By changing my configuration to: 

ip nat pool TENANT-1-WAN 1.1.1.189 1.1.1.189 prefix-length 29
ip nat pool TENANT-2-WAN 1.1.1.188 1.1.1.188 prefix-length 29

ip nat inside source list TENANT-1-NAT pool TENANT-1-WAN overload
ip nat inside source list TENANT-2-NAT pool TENANT-2-WAN overload

The issue was corrected and translations from VLAN 500 and 600 (sources of either 10.200.0.x or 10.100.0.x) always reflected the desired global source IP addresses when packets were debugged on the distant end post-translation.  

I'm trying to find certain confirmation of the exact impact the "prefix-length" portion of the command provides, but the pool size for any given source-list is defined with the IP address range configured with the NAT pool, which you have correctly configured to only reflect the specific IP you want each companies' traffic to be translated to. 

My best guess for now is that the "prefix-length" portion of the source pool configuration is there as a safeguard to prevent you from allocating IPs outside of your actual pool subnet range but I don't have any official documentation to support that theory yet, nor do I know why you don't get a warning when you attempt to put in an address that would be considered a network address based on the prefix-length parameters you provide. 

If you attempt to allocated an IP address pool that is larger than the prefix-list value given you'll see the following output: 

TENANT-2-WAN prefix length <x> too large; should be no more than <x>

But you won't get an error when an IP address in your pool would be considered a network address (Even though NAT was not working for me when I did).

I hope this is useful for you.
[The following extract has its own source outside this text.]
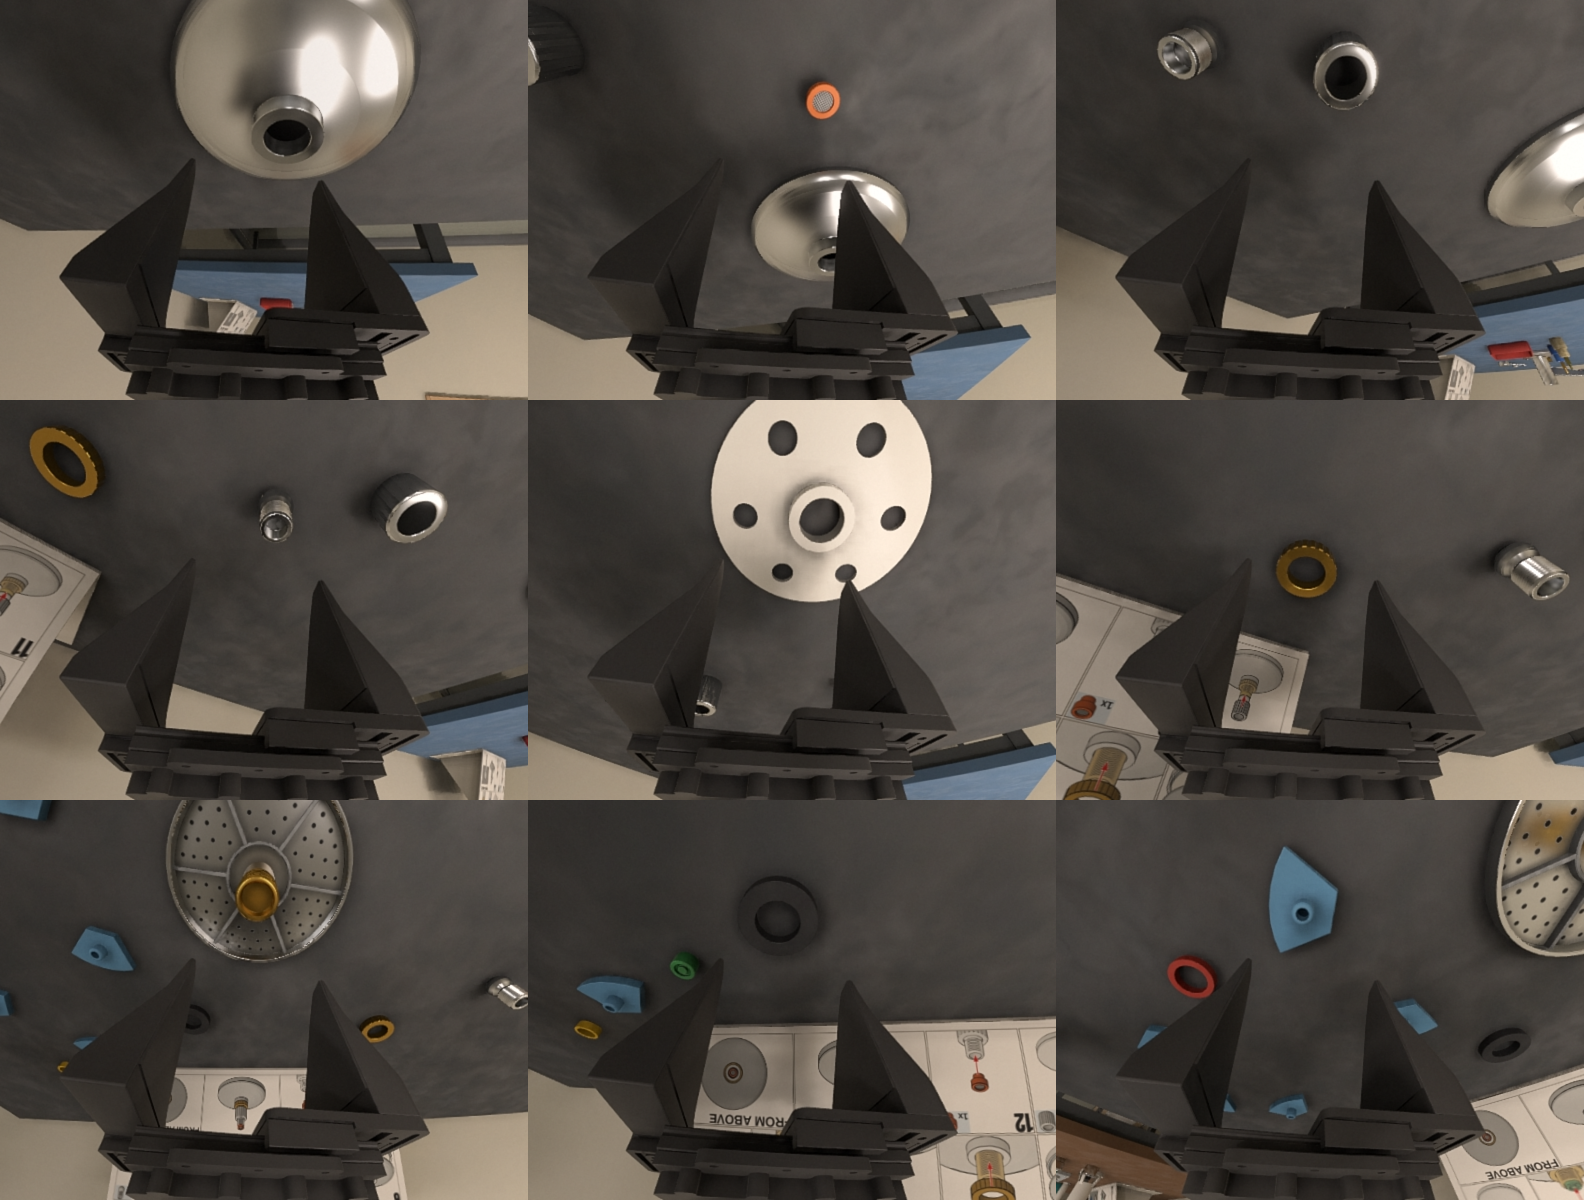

Let me know if I'm still not understanding your concerns. 

Thank you!

Beginner

You're a star. Thanks for

You're a star. Thanks for such a comprehensive answer.

Now that you've pointed it out I don't honestly know why I hadn't thought of trying prefix-length 29 to match the block. I think I was thinking it in terms of limiting the pool (though even prefix-length 30 doesn't make sense in that context)

The fact it worked for the other one also fooled me into thinking it was correct, as you say there are no warnings. 

Could you tell me how you got that syslog output? What debugging commands you used etc. Would be useful for next time :)

Again many thanks. Haven't had time to verify that it works for my configuration but satisfied that it will.

Cisco Employee

It's a pleasure Darren, I'm

It's a pleasure Darren, I'm glad this information was useful for you! 

That's the interesting thing, that output popped up all on its own. No debugs needed. I was running IOS 15.2. Perhaps you have logging severity set to a different value?